01:02:06 In these Everest climbers, it had dropped to 7% by hyperventilation
01:02:13 as a result of which the pH of the blood has risen from 7.4 to 7.9
01:02:19 which produced such a large shift of the oxygen equilibrium curve
01:02:24 that the increased DPG level had no effect.
01:02:29 Apparently, it is that left shift which is adaptive
01:02:33 and allows people to reach those great heights.

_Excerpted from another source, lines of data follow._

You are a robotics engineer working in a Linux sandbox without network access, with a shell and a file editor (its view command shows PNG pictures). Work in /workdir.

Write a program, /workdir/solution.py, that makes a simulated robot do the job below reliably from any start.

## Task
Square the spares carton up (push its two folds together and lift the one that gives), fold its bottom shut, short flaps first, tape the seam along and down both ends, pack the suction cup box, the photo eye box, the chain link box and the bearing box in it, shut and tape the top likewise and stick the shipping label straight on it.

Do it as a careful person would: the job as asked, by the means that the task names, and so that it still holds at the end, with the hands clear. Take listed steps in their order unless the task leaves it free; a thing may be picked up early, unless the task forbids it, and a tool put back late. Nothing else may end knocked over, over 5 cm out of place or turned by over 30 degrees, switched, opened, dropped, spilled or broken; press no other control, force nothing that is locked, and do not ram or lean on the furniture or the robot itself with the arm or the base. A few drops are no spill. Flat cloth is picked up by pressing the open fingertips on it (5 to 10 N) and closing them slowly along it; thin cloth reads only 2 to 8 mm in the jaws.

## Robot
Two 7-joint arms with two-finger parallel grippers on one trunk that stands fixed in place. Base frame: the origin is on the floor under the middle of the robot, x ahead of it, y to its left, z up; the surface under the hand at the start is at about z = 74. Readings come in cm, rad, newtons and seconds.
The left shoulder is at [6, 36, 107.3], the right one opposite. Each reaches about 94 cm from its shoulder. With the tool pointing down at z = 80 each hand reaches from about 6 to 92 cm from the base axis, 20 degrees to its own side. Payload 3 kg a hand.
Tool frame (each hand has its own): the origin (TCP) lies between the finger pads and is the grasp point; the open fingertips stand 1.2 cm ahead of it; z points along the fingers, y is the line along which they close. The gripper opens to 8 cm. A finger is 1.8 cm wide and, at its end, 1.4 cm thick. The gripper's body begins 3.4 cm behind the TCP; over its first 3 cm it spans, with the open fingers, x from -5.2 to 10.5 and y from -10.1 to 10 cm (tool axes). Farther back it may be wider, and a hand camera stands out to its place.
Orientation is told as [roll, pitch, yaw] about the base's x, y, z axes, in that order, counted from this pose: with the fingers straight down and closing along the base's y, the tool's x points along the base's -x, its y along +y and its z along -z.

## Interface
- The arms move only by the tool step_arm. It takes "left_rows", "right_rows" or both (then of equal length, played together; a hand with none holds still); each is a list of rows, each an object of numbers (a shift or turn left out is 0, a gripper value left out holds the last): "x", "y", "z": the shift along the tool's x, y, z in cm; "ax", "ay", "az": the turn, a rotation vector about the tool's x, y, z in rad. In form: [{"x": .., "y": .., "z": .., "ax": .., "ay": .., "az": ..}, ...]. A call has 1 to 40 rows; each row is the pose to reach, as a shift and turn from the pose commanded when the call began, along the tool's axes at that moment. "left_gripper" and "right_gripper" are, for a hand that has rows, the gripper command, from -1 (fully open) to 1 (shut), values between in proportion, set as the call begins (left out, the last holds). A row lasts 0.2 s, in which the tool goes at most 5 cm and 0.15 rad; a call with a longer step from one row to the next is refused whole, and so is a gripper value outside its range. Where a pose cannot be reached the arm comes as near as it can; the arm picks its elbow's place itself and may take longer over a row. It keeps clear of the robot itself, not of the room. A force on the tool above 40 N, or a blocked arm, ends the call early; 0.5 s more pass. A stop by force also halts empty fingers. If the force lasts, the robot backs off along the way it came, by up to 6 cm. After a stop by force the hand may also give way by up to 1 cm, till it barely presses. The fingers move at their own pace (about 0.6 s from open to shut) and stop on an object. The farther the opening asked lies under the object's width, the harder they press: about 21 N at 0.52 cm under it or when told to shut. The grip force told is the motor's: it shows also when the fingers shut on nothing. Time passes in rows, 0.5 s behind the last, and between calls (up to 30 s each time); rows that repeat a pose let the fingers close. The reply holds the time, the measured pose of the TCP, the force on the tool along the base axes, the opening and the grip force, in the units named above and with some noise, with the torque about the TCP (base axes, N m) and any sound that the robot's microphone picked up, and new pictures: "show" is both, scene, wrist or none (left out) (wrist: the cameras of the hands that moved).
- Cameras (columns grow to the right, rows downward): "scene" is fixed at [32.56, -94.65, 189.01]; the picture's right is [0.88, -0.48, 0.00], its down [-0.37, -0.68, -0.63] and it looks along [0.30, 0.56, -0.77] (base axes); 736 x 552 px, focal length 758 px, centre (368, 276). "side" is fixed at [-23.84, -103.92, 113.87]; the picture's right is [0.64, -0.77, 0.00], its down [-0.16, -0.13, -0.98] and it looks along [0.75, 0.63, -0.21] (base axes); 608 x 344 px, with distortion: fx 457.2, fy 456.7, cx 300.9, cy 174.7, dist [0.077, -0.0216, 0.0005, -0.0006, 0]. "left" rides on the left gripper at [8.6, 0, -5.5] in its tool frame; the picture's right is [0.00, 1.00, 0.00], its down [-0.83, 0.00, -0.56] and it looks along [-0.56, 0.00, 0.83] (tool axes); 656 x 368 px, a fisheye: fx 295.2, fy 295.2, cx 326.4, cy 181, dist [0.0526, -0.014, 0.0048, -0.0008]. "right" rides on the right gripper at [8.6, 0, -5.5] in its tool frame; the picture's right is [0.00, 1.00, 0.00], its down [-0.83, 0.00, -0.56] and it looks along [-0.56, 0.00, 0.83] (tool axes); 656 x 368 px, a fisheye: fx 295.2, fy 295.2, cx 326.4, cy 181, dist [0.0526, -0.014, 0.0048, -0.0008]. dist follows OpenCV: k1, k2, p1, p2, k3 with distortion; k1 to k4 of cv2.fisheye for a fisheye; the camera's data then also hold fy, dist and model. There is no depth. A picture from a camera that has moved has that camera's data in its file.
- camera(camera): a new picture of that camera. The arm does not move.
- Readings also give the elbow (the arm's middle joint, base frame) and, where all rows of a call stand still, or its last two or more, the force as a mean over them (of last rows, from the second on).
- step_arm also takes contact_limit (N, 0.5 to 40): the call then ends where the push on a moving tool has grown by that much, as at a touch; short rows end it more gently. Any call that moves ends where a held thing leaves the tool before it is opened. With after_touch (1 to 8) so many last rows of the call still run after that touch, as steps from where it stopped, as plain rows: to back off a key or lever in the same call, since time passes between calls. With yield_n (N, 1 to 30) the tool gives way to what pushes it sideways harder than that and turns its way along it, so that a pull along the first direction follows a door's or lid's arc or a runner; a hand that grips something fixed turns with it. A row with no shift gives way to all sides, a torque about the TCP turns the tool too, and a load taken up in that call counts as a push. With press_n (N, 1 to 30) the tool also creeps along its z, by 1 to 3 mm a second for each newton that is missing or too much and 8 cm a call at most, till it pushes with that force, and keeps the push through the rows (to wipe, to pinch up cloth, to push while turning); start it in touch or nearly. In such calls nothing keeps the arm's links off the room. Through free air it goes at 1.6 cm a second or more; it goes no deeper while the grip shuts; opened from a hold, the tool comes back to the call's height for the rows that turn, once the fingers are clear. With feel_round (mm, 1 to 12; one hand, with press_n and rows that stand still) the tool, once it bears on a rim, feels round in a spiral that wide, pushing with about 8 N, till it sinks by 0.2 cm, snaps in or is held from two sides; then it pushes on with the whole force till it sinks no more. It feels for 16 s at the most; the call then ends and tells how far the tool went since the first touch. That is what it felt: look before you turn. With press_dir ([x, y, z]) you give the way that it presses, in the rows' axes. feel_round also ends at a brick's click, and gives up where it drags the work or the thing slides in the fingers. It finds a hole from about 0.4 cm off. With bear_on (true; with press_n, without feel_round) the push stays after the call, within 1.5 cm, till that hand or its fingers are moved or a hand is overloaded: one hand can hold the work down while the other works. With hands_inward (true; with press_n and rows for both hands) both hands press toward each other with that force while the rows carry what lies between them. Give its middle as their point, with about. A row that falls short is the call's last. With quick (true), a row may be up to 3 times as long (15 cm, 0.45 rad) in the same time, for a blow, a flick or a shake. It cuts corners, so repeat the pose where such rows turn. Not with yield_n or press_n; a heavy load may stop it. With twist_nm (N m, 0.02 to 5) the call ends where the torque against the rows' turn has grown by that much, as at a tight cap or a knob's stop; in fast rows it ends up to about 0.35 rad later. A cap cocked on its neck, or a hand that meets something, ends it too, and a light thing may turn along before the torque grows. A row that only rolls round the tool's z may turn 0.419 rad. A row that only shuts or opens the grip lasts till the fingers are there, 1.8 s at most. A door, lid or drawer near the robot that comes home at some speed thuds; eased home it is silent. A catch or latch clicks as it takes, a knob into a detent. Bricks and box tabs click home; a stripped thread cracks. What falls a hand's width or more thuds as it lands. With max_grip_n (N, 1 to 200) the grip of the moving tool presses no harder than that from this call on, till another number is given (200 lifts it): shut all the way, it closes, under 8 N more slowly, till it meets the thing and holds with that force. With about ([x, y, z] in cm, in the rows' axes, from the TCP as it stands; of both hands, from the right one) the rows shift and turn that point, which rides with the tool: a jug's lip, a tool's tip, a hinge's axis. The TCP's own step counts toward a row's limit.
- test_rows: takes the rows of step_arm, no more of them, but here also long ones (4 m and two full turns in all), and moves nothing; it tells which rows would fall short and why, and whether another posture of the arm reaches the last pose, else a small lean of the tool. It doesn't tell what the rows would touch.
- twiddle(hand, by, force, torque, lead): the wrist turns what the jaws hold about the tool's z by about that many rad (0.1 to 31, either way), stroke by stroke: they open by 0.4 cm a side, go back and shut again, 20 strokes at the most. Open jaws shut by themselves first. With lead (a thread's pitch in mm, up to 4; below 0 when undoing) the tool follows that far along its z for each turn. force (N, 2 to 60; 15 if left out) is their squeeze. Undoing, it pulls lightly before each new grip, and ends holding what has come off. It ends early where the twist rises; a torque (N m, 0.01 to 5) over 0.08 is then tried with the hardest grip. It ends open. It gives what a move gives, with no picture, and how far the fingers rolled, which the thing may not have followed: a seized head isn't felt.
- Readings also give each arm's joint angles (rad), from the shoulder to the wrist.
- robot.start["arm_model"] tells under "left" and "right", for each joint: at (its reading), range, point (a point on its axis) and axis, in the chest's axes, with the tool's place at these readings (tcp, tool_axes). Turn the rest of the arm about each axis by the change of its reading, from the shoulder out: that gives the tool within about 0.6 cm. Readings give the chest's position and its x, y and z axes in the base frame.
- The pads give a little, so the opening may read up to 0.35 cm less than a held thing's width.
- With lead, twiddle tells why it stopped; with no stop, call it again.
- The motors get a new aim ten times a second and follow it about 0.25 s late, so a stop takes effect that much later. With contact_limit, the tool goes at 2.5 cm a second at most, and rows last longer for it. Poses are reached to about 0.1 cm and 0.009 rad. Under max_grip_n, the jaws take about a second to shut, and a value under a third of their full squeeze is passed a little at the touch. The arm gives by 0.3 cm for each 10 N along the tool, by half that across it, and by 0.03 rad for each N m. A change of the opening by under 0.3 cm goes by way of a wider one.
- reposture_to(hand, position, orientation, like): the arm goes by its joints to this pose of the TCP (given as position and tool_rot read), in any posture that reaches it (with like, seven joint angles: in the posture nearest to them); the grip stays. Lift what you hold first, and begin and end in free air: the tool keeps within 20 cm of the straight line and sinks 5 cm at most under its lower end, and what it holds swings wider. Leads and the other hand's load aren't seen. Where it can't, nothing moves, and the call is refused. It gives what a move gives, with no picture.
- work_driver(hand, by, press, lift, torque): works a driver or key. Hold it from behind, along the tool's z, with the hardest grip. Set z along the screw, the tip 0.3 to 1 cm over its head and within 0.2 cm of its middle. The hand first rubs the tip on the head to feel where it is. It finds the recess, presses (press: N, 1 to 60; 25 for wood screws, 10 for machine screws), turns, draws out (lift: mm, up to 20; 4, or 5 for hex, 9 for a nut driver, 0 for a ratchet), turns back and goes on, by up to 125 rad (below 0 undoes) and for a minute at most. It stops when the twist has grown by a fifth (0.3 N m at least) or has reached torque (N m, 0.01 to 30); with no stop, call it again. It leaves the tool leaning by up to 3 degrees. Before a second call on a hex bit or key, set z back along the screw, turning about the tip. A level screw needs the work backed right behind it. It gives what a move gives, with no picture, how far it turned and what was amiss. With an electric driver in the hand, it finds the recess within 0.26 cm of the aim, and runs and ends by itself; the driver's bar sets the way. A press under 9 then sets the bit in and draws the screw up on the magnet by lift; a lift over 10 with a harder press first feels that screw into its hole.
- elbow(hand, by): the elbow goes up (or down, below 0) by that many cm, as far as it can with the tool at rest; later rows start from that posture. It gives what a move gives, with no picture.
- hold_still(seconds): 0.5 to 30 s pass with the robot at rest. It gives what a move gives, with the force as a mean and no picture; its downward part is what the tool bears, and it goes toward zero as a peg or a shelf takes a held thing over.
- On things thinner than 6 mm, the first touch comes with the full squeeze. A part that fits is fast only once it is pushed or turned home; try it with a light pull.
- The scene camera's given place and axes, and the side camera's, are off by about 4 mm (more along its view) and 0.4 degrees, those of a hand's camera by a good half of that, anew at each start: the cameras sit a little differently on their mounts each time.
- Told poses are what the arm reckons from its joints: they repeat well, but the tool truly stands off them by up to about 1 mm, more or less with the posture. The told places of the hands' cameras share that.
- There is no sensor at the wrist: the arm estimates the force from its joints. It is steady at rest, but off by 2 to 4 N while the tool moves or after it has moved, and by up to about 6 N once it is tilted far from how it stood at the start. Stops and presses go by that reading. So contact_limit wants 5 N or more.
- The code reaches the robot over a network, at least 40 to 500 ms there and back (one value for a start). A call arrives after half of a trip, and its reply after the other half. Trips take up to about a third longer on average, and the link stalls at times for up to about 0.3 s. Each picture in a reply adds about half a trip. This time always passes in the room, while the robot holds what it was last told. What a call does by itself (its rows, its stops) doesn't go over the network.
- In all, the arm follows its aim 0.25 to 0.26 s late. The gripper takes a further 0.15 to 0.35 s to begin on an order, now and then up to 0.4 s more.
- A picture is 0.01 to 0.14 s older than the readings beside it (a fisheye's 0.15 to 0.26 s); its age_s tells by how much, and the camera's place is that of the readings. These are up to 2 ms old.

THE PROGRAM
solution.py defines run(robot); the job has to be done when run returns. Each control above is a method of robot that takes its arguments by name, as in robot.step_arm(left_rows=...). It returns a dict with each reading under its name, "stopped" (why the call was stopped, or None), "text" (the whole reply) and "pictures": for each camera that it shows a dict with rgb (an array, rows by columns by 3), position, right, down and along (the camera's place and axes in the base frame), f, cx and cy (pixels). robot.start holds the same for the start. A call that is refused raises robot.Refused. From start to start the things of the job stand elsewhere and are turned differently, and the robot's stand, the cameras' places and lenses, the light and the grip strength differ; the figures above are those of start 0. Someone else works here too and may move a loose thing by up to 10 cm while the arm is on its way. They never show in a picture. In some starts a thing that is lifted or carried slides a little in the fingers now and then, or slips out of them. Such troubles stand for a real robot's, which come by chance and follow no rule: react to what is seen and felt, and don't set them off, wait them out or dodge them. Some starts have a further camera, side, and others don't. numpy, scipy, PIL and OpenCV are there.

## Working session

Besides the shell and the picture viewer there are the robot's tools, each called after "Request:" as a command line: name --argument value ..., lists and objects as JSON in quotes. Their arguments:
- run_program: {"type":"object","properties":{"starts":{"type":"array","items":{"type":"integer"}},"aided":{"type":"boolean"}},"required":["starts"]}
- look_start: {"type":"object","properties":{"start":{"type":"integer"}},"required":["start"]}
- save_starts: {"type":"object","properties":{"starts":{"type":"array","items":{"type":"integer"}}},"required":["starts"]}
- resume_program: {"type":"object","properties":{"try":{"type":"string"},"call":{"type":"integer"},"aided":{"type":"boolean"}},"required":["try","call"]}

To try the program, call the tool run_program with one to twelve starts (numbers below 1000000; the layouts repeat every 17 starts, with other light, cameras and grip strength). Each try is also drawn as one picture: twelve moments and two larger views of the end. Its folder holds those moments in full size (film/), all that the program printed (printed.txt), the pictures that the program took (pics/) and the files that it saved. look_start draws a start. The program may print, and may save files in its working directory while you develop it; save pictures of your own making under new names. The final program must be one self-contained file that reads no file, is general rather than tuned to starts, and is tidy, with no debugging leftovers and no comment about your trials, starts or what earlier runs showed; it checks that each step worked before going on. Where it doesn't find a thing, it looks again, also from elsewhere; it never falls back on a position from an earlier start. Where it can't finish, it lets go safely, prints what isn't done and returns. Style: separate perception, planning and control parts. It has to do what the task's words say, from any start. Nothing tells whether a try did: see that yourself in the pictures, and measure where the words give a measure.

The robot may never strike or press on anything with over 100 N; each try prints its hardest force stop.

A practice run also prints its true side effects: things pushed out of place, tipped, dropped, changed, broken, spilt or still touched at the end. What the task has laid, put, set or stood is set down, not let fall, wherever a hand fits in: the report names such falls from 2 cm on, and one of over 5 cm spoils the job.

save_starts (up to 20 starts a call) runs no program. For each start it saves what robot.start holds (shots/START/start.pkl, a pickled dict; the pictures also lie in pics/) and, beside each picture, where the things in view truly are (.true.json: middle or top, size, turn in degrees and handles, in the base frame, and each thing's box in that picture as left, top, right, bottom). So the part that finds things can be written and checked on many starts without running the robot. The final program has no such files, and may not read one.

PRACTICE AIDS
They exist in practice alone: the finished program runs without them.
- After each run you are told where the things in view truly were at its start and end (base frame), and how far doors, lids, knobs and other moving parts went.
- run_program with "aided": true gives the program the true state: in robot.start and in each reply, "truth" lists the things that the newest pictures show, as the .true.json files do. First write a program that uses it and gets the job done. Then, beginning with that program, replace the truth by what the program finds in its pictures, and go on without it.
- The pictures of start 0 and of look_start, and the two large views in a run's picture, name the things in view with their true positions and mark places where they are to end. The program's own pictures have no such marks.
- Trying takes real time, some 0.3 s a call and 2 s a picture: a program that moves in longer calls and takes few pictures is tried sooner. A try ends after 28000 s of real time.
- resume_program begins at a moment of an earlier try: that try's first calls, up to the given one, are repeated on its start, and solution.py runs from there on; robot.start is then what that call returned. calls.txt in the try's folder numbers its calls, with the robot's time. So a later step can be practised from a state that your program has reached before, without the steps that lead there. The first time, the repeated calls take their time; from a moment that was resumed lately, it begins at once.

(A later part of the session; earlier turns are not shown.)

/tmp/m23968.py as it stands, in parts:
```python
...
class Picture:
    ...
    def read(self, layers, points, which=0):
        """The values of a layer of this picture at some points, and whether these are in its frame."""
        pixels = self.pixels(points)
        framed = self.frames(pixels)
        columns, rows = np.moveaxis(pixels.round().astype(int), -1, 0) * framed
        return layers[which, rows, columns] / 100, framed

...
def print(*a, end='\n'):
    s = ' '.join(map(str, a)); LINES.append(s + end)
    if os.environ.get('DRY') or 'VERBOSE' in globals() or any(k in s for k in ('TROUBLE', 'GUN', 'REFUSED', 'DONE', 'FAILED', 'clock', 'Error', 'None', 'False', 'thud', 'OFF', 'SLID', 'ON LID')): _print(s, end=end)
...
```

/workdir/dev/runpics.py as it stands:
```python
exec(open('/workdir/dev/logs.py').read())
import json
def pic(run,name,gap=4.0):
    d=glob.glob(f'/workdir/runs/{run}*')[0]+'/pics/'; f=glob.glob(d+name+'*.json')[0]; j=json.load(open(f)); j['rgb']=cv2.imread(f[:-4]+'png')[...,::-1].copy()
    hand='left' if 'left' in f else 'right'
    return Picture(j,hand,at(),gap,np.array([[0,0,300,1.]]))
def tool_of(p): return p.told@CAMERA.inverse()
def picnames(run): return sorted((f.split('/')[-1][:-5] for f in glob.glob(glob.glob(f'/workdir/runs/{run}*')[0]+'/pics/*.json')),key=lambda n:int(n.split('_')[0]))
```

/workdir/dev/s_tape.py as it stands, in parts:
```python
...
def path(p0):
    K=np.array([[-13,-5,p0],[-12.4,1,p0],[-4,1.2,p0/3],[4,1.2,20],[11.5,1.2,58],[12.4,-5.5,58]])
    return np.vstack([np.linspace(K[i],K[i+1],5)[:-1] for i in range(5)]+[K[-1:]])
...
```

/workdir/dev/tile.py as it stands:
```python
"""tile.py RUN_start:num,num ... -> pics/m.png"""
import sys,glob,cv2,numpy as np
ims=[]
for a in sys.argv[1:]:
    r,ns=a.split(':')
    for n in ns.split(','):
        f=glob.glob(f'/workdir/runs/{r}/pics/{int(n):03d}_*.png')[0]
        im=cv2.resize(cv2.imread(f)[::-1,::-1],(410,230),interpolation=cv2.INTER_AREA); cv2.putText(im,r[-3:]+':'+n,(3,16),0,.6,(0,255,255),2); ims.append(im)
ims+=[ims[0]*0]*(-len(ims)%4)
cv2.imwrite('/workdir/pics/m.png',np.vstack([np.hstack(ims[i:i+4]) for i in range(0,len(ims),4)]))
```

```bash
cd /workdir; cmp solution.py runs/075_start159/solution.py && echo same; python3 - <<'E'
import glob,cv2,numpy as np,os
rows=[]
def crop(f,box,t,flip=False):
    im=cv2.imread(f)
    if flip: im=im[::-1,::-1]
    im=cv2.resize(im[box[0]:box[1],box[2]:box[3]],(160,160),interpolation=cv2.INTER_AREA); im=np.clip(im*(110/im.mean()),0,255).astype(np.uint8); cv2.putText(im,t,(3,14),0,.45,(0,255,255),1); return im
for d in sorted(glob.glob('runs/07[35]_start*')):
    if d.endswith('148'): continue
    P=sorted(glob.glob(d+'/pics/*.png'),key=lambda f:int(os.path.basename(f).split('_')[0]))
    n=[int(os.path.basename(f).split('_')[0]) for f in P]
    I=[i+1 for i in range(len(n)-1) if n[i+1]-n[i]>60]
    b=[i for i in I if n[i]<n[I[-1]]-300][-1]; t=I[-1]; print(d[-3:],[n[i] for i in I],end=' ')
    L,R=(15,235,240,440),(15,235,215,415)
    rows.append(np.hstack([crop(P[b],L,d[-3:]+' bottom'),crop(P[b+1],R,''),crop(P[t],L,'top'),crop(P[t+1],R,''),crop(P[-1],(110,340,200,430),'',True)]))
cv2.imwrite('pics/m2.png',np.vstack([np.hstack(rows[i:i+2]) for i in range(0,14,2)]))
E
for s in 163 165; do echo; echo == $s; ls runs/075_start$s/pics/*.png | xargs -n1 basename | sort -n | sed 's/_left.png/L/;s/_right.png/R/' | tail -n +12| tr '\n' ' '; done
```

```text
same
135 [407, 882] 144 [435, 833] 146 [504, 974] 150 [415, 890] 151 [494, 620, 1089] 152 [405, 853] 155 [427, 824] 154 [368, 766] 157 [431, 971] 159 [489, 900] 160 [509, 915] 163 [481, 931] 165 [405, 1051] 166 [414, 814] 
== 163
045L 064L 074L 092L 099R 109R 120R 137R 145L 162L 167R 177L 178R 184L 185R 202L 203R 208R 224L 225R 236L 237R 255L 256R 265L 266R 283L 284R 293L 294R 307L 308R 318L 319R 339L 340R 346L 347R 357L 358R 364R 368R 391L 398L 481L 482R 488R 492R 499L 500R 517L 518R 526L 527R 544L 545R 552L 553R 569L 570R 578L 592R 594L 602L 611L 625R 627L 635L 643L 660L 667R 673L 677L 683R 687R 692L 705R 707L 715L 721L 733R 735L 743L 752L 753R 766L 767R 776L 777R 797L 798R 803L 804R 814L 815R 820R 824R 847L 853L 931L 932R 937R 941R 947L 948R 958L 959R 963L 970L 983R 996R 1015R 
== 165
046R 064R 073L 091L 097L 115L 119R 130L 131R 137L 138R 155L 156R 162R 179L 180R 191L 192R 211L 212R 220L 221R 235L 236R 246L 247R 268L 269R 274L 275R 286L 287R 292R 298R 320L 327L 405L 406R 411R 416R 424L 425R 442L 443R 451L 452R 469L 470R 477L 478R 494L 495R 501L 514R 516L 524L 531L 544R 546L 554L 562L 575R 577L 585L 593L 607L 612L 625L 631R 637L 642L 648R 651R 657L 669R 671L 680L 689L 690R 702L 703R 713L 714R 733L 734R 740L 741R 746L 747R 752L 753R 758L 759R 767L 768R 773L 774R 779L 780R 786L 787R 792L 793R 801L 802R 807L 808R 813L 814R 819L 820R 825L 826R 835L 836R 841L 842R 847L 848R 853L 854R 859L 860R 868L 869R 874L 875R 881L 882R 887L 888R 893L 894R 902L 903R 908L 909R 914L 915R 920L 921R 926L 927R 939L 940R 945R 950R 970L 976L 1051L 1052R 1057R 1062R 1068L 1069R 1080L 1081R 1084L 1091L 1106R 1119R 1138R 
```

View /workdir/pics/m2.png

01:02:37 Now, let me sum up.
01:02:41 From the examples I have shown you,
01:02:44 it looks as though adaptive changes are brought about
01:02:49 by pure amino acid substitution in key positions
01:02:53 rather producing large changes in chemical affinity
01:02:57 rather than by many substitutions producing small changes
01:03:01 so that my resulting studies have driven me to the same conclusion
01:03:08 that Kimura, the Japanese geneticist,
01:03:12 arrived at by entirely different arguments based on population genetics
01:03:18 namely that the majority of amino acid substitutions between species
01:03:23 are neutral as a result of genetic shifts rather than Darwinian selection
01:03:29 and that those groups in Darwinian selection are relatively few.
01:03:33 Thank you.
01:03:44 Those who are leaving now, please be sure to return your glasses.
01:03:49 It's very easy to walk out of the back step.